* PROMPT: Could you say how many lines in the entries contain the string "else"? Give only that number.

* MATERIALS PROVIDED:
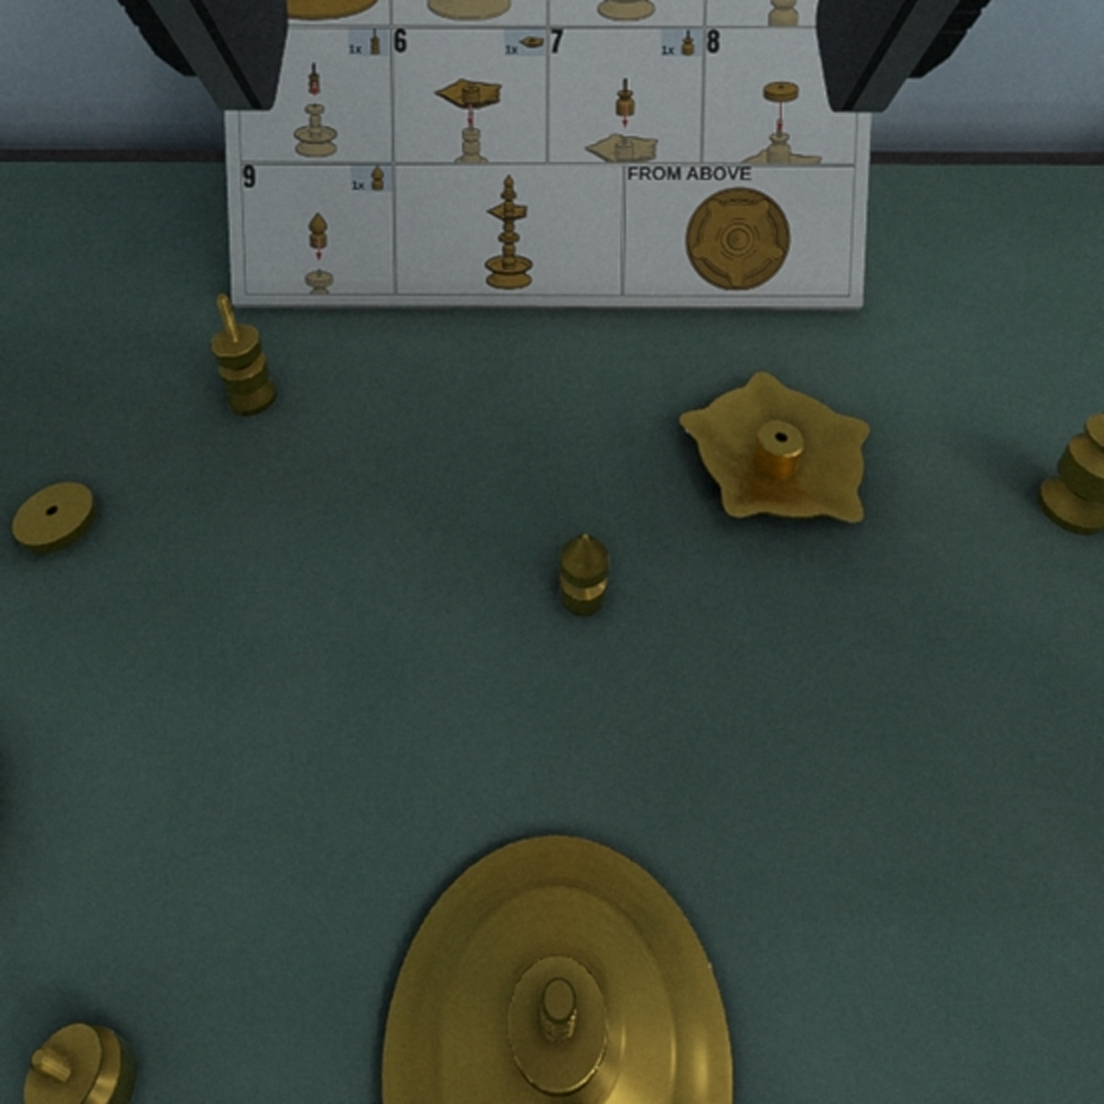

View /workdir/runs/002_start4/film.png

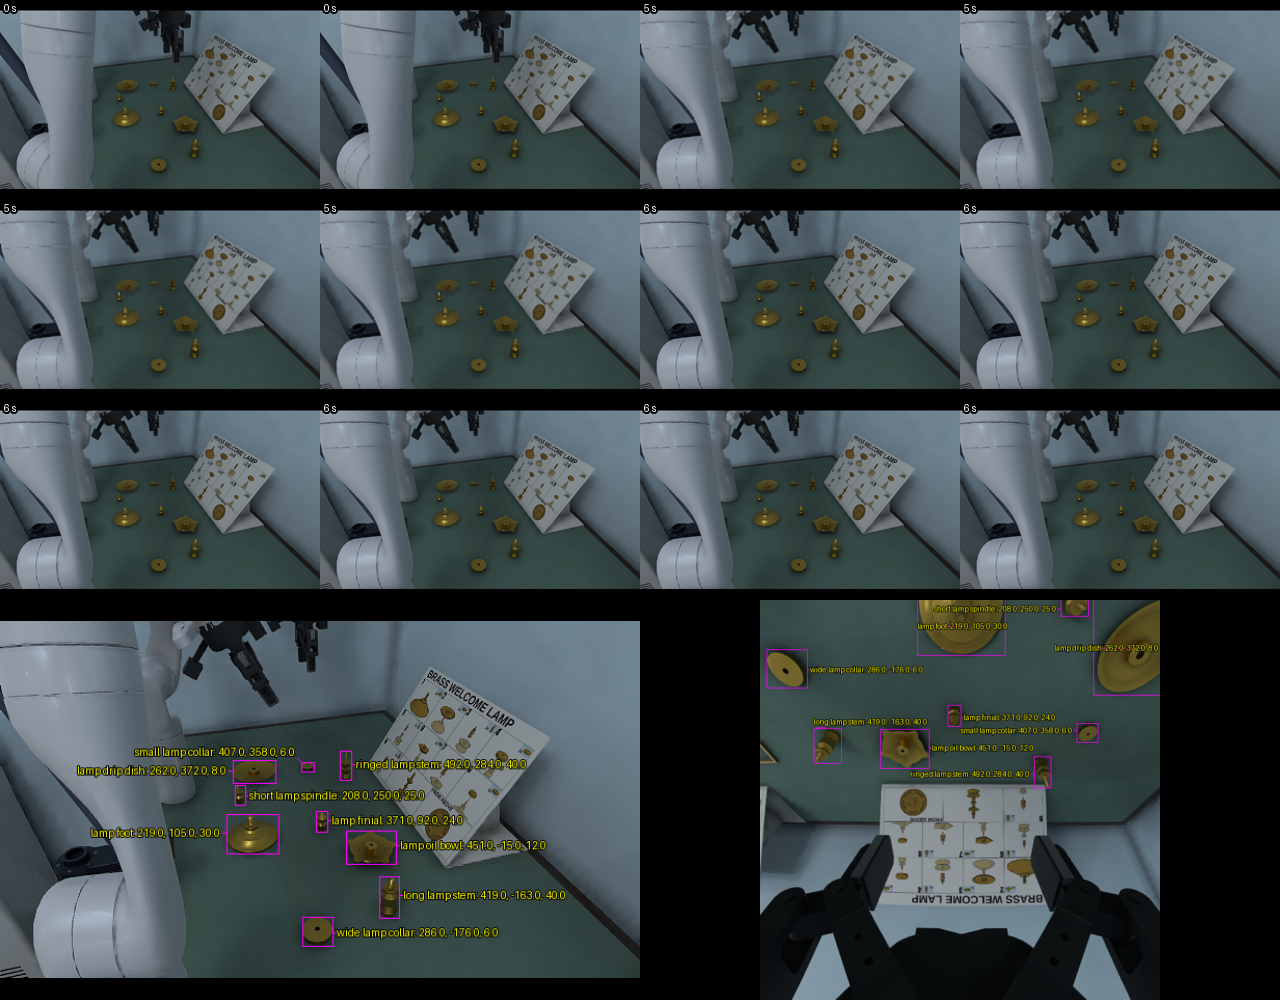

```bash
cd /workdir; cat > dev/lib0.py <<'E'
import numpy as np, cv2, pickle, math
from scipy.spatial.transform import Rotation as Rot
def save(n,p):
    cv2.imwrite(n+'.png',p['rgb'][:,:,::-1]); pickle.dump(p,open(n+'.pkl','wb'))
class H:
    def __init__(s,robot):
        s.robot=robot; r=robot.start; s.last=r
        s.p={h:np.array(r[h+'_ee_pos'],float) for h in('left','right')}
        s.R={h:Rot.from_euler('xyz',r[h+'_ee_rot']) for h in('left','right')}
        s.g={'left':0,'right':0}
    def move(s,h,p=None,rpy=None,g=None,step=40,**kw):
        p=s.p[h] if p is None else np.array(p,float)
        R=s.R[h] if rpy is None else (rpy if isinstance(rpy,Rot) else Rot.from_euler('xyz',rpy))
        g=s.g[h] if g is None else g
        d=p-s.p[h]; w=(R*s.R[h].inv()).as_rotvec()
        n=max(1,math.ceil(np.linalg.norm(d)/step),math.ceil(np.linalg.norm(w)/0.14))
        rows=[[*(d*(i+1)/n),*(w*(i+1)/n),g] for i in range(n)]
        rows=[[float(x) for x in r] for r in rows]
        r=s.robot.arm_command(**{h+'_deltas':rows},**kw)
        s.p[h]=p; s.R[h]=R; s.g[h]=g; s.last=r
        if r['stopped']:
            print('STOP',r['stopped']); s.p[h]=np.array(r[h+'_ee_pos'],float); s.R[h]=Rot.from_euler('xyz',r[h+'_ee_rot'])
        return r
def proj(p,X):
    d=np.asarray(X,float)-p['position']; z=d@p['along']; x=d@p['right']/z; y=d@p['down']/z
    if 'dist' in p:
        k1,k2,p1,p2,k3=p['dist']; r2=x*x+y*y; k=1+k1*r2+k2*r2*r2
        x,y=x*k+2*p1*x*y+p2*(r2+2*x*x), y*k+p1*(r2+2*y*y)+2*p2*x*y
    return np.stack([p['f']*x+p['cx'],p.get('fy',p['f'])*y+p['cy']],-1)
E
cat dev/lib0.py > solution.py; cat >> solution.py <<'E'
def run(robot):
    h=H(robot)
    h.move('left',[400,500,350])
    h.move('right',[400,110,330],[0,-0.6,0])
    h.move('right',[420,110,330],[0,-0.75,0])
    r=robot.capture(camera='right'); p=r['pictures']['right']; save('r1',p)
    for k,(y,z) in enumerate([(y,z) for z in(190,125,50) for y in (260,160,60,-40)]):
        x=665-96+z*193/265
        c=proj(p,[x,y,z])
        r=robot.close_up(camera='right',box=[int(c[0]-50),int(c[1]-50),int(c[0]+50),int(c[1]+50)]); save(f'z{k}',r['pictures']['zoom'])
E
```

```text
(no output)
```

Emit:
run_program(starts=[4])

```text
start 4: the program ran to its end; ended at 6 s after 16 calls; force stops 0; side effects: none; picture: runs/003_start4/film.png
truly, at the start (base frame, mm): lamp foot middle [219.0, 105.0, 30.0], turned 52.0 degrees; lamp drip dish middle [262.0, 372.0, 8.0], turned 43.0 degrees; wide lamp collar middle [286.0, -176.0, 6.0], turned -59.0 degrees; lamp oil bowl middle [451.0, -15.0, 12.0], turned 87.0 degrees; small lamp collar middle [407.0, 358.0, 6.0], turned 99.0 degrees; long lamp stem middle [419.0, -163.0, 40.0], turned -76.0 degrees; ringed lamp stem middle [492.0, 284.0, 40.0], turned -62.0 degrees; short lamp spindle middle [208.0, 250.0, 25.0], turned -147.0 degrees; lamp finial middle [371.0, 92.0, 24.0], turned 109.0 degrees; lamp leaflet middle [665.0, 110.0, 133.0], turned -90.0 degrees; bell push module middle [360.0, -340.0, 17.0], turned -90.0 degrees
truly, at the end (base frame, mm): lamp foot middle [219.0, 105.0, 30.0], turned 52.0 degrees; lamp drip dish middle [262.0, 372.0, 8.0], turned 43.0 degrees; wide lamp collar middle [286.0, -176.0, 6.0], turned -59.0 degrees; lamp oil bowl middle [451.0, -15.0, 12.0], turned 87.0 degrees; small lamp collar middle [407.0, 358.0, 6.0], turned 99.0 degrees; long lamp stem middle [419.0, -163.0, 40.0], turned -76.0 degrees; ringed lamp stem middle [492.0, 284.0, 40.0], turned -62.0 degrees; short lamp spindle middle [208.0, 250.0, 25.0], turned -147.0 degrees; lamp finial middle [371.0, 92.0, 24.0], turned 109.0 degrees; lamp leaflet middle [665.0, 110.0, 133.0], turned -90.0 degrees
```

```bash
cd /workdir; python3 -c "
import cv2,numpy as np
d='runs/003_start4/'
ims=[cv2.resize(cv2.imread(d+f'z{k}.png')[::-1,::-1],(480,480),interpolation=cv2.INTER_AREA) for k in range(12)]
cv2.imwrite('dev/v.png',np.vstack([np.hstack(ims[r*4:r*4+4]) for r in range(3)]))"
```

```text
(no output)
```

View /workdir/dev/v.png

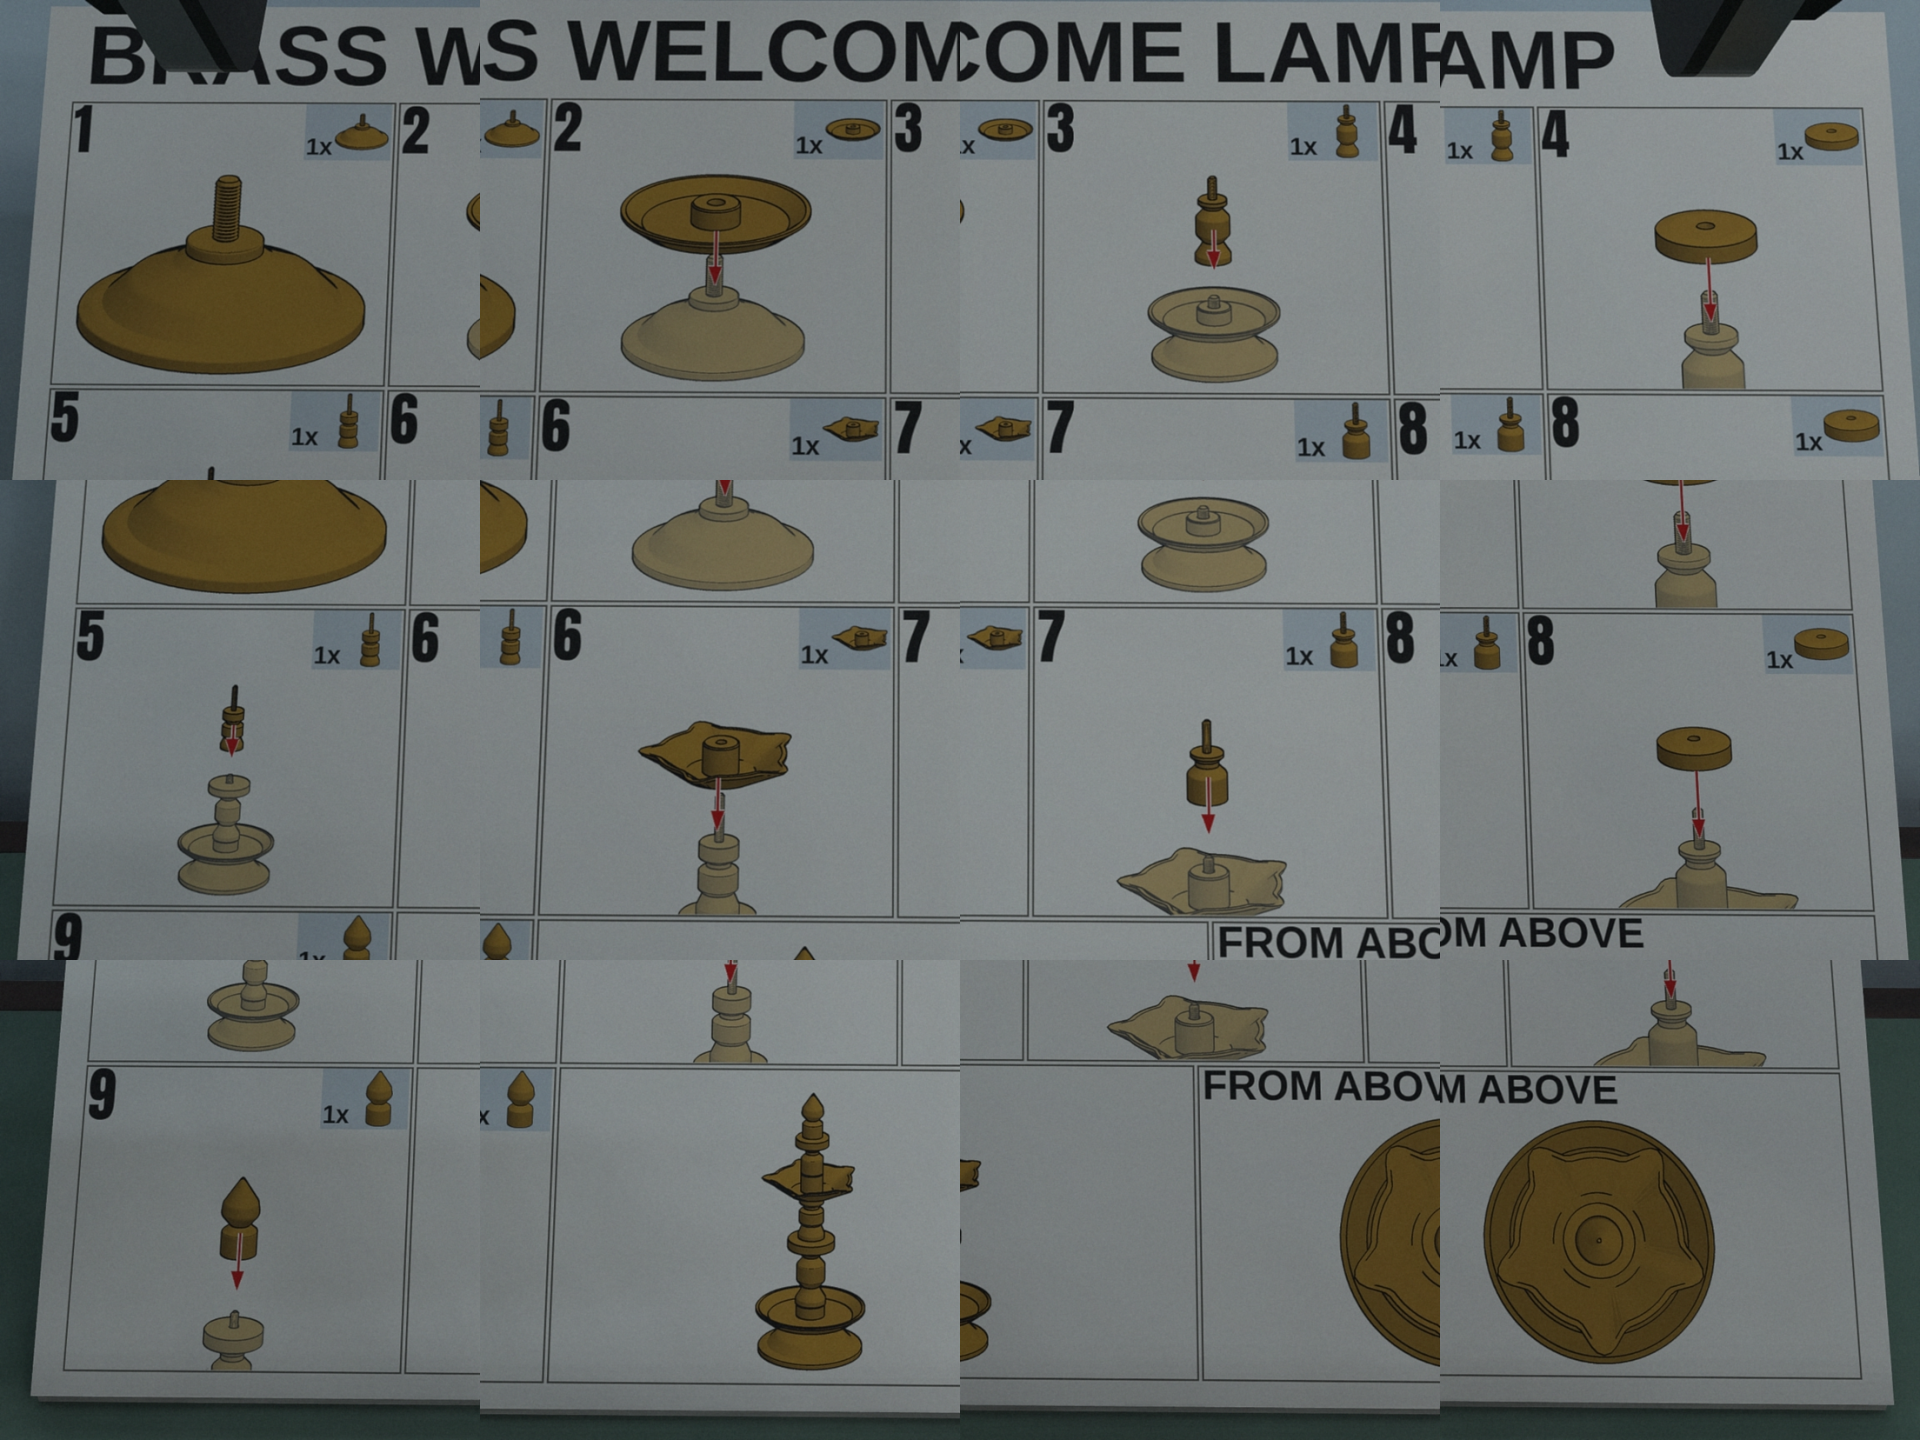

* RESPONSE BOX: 3